Quadratic Equations and Functions

Questions and Answers

What is the general form of a quadratic equation?

$$ax^2 + bx + c = 0$$ (correct)

$$2ax^3 - 3bx^2 + c = 0$$

$$x^2 + 1 = 0$$

$$ax + bx^2 = c$$

What does the quadratic formula provide for a quadratic equation?

Graph coordinates

Roots or solutions (correct)

Exponent values

Coefficient values

What type of function has a quadratic equation as its equation?

Exponential function

Quadratic function (correct)

Trigonometric function

Linear function

What does the leading coefficient determine about a quadratic function?

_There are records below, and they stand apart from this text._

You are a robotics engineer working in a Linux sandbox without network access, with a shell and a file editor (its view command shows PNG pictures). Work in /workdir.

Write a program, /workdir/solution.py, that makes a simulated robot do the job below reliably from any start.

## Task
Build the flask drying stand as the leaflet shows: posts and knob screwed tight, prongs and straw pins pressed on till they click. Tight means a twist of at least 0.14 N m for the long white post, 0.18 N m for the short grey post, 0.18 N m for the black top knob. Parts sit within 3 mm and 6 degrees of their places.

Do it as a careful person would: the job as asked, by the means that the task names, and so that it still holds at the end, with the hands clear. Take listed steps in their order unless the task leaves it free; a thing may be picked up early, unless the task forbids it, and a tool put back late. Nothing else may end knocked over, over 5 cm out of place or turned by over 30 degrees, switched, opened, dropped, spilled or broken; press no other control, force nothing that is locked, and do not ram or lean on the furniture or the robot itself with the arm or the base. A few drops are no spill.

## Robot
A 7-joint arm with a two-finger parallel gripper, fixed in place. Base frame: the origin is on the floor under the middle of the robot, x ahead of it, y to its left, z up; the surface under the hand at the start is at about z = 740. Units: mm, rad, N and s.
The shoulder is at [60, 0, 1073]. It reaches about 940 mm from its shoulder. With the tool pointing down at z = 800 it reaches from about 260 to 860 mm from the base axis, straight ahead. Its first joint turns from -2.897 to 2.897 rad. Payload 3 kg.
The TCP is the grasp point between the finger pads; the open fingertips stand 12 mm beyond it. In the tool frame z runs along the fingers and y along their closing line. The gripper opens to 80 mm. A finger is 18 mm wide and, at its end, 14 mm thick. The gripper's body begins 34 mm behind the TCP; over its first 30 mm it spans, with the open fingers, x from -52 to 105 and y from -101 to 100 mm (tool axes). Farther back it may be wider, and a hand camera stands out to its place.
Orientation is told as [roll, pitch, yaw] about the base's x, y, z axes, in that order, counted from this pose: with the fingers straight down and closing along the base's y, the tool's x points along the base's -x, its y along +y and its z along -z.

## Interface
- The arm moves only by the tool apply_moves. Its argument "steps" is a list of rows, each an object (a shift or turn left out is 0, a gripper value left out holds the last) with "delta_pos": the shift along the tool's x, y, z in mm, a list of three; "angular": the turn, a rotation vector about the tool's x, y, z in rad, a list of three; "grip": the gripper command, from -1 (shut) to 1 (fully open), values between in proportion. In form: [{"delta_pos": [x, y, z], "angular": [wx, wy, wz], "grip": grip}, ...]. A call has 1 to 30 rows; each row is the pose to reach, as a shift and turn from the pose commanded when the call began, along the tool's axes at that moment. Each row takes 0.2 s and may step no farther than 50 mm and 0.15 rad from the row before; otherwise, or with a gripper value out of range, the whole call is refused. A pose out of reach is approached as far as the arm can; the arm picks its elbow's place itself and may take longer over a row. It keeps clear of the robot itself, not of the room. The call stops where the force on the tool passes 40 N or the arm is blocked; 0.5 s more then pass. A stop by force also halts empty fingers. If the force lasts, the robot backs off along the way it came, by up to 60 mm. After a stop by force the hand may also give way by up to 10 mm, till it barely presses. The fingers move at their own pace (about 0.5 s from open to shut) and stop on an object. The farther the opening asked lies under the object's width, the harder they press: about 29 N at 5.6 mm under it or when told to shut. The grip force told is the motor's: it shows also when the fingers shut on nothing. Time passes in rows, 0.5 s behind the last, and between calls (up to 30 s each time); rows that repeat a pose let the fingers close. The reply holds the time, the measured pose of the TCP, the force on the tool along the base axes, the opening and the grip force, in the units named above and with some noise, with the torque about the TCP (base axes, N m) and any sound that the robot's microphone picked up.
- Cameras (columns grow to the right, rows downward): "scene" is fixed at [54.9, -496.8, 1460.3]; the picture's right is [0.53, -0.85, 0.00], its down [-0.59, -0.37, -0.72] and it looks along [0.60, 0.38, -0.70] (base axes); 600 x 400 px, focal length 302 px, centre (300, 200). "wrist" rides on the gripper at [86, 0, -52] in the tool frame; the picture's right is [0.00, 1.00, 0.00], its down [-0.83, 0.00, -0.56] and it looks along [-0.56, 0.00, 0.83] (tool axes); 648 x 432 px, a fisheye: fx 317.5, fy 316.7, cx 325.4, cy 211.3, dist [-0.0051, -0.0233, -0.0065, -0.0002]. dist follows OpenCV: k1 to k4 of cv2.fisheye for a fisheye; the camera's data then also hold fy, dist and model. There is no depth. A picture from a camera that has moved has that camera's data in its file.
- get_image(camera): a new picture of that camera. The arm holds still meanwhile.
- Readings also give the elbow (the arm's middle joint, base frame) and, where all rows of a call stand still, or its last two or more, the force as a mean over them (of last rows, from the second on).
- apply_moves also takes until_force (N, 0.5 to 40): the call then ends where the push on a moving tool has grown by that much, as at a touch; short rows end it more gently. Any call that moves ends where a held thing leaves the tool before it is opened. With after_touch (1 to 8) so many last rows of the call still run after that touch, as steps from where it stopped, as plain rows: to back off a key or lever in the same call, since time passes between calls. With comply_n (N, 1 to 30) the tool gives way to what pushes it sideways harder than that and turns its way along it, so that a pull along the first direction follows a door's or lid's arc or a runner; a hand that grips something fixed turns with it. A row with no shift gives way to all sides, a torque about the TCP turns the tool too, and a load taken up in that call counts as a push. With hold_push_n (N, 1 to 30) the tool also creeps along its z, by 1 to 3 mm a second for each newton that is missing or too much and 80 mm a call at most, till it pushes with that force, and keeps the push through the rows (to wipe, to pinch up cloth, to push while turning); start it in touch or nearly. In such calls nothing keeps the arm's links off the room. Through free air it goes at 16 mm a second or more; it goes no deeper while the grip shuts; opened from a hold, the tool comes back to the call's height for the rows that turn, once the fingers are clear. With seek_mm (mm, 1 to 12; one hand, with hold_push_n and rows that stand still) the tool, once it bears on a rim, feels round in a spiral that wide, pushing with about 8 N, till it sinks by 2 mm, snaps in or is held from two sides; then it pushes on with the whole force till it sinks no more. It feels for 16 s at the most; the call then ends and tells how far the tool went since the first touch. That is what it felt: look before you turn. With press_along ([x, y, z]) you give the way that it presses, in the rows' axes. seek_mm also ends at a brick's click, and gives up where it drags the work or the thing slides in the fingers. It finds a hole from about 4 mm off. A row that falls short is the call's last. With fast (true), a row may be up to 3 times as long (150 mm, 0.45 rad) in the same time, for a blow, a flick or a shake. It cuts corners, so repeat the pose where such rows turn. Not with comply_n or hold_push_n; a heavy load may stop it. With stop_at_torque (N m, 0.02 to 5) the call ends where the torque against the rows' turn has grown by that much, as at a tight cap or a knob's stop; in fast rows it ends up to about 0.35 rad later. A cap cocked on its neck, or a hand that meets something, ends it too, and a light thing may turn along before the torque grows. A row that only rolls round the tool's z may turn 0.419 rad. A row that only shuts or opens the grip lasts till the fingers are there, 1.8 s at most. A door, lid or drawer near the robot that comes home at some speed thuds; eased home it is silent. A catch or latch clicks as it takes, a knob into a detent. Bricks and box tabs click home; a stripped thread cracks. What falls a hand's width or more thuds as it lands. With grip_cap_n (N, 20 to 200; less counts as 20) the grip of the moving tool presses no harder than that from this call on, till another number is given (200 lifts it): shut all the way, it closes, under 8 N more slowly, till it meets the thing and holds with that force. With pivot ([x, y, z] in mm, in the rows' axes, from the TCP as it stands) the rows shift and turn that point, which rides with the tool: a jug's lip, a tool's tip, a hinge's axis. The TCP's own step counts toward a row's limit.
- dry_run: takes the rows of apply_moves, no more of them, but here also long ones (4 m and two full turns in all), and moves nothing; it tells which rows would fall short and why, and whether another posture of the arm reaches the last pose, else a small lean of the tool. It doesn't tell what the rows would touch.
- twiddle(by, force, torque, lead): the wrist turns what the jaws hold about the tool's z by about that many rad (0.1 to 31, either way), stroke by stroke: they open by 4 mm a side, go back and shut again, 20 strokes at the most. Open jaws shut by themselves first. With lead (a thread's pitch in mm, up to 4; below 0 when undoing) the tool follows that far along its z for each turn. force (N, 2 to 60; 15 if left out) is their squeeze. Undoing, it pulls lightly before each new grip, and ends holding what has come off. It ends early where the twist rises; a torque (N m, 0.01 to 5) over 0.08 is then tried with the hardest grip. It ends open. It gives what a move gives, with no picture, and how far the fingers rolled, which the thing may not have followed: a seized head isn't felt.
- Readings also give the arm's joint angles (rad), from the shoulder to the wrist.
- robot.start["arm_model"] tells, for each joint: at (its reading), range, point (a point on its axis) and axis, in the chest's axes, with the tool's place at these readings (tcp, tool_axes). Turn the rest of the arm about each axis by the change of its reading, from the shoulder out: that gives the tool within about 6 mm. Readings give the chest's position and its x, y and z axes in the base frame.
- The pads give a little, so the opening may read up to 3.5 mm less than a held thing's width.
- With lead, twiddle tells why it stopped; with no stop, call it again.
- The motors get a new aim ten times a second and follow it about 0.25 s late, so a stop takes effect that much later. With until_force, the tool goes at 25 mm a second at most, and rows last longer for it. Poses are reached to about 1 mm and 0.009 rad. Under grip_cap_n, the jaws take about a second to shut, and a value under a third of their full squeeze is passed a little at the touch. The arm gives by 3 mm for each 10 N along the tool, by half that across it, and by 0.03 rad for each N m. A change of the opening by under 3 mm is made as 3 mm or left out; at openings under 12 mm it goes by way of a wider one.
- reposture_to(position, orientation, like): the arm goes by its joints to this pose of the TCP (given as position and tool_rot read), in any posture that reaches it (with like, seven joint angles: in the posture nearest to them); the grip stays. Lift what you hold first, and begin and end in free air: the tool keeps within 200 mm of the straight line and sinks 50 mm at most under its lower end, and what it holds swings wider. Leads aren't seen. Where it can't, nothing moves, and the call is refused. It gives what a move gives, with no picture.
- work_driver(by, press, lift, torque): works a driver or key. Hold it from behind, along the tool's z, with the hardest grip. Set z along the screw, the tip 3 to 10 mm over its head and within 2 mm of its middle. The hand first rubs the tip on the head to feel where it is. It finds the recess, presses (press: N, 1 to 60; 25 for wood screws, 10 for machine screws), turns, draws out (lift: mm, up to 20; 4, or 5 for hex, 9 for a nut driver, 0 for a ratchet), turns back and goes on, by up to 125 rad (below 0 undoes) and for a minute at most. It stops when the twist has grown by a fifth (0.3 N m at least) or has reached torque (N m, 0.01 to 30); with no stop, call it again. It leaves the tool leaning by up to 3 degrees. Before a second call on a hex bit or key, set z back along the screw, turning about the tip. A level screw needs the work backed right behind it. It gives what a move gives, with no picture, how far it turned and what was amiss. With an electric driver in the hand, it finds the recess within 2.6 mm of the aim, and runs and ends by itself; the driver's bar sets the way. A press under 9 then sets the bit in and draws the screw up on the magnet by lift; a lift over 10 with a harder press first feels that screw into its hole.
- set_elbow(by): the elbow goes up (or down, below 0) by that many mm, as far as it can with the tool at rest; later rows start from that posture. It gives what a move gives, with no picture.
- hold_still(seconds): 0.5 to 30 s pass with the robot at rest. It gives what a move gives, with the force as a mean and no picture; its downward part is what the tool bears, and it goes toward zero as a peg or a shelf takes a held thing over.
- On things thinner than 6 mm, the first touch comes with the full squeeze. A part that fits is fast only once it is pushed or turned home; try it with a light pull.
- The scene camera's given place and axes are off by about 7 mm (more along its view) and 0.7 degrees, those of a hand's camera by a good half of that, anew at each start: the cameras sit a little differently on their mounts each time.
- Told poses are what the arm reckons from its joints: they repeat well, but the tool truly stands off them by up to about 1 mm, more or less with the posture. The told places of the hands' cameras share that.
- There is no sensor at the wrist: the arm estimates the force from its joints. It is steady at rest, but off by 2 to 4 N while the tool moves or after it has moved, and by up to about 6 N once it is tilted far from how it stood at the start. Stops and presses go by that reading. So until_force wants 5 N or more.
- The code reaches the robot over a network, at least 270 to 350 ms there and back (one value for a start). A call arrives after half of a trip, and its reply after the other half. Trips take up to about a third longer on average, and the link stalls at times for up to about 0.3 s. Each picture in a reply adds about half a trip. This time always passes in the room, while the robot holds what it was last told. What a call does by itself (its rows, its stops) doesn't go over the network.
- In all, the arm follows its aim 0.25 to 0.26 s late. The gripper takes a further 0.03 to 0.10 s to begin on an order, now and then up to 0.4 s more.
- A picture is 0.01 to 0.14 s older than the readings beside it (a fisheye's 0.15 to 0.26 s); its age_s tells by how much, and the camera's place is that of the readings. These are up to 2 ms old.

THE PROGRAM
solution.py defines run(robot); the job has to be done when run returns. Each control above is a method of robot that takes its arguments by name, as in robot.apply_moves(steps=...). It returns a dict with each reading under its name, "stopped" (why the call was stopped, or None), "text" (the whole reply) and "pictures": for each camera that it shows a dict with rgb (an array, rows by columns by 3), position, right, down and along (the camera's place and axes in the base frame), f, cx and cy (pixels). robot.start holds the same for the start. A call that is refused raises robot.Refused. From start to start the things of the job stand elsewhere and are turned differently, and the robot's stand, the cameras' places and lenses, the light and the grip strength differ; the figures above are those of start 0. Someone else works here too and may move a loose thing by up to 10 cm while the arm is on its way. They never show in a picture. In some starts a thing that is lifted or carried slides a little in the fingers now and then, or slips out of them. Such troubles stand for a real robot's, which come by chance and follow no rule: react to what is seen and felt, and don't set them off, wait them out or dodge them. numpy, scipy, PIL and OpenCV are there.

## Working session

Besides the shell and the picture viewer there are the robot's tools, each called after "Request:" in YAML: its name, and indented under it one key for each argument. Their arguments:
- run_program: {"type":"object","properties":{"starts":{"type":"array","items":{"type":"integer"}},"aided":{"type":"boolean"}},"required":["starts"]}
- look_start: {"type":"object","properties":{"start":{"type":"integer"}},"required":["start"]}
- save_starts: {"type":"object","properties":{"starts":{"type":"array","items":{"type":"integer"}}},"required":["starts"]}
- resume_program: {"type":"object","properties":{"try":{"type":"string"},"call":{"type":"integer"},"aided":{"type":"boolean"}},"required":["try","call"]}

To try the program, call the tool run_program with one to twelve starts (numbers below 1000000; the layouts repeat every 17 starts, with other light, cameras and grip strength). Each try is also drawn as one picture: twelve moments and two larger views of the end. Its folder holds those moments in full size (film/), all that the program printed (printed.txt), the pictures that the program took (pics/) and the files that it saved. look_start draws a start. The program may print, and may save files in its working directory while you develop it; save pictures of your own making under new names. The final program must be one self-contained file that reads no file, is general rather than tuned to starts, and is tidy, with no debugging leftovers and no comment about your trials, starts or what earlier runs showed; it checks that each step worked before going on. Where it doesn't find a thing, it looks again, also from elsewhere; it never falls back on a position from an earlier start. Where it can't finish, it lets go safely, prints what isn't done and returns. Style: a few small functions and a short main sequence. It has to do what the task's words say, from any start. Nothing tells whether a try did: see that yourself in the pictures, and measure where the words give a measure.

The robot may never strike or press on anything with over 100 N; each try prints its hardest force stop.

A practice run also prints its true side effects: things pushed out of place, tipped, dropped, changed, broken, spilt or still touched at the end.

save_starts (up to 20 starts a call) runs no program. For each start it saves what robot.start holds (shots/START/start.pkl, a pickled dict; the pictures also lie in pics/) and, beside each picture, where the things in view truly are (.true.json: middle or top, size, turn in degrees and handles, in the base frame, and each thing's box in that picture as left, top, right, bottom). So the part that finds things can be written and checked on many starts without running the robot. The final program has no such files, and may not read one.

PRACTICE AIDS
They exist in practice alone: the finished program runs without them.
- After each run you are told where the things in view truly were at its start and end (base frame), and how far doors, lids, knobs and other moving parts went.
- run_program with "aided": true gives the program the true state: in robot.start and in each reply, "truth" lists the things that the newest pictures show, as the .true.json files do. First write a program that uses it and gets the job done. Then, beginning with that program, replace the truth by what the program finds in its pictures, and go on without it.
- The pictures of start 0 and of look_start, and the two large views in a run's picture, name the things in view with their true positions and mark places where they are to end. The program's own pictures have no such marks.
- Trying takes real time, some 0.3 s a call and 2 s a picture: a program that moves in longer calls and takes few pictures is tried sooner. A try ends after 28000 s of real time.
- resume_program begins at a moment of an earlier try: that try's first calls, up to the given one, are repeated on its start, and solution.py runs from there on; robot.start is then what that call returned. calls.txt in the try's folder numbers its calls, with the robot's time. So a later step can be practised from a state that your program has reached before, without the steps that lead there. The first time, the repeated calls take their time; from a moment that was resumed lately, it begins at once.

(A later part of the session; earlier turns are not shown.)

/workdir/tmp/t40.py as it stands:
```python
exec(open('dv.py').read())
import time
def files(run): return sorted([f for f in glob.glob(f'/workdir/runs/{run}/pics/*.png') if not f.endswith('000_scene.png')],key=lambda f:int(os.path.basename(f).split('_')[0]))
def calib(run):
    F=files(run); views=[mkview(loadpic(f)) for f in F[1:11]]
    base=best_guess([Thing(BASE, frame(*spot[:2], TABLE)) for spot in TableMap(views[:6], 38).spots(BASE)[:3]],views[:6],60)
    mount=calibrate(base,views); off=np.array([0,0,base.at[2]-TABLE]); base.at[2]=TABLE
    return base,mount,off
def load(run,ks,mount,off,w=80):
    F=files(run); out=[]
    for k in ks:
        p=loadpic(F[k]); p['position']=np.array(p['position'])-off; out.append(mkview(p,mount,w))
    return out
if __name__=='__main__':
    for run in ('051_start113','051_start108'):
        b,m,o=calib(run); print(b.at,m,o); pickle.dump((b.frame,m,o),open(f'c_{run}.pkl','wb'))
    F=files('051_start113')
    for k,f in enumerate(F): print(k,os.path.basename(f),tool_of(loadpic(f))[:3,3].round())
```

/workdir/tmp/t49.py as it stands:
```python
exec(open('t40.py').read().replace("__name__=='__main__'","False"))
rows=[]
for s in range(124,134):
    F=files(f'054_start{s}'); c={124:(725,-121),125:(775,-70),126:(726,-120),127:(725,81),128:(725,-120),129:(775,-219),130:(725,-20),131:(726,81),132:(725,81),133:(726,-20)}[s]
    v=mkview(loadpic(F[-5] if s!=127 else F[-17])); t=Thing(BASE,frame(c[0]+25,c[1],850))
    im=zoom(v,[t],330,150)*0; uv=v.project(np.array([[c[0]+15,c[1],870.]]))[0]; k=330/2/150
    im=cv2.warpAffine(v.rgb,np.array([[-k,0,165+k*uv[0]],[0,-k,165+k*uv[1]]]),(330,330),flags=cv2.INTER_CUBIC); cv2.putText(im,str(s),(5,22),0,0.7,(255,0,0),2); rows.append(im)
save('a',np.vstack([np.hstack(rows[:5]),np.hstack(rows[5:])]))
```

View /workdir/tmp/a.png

Whether the parabola opens up or down

Study Notes

Quadratic Equation

A quadratic equation is a polynomial function of degree 2, which means it has at least one term with an exponent of 2. The general form of a quadratic equation is:

$$ax^2 + bx + c = 0$$

Where:

• $$a$$, $$b$$, and $$c$$ are real numbers.
• $$a$$ represents the leading coefficient, which is always positive.
• $$b$$ represents the coefficient of the linear term.
• $$c$$ represents the constant term.

Factors and Solutions

A quadratic equation can be written in the form of $$(x-p)(x-q) = (x-p)(x-q)$$, where $$p$$ and $$q$$ are the roots (or solutions). In the standard form, once the equation is written in the form $$ax^2 + bx + c = 0$$, the roots can be found using the quadratic formula:

$$x = \frac{-b \pm \sqrt{b^2 - 4ac}}{2a}$$

This formula gives two possible values for $$x$$, which are the roots of the quadratic equation.

Quadratic Functions

A quadratic function is a function that has a quadratic equation as its equation. It is a polynomial function of degree 2, which means it has a maximum or minimum point, depending on the sign of the leading coefficient. The graph of a quadratic function is a parabola, which is a symmetric shape that opens up if the leading coefficient is positive and down if the leading coefficient is negative.

Example

Consider the quadratic equation:

$$2x^2 + 3x - 4 = 0$$

Using the quadratic formula, the roots of the equation are:

$$x = \frac{-3 \pm \sqrt{(3)^2 - 4(2)(-4)}}{2(2)}$$

$$x = \frac{-3 \pm \sqrt{9 + 16}}{4}$$

$$x = \frac{-3 \pm \sqrt{25}}{4}$$

$$x = \frac{-3 \pm 5}{4}$$

So, the roots of the equation are:

$$x = \frac{-3 + 5}{4}$$

$$x = \frac{2}{4}$$

$$x = \frac{1}{2}$$

And:

$$x = \frac{-3 - 5}{4}$$

$$x = \frac{-8}{4}$$

$$x = -\frac{2}{2}$$

$$x = -1$$

These are the solutions of the quadratic equation.

Description

Test your knowledge of quadratic equations, including their general form, roots, quadratic formula, and quadratic functions. Explore how to find the roots of a quadratic equation and understand the characteristics of quadratic functions such as parabolas.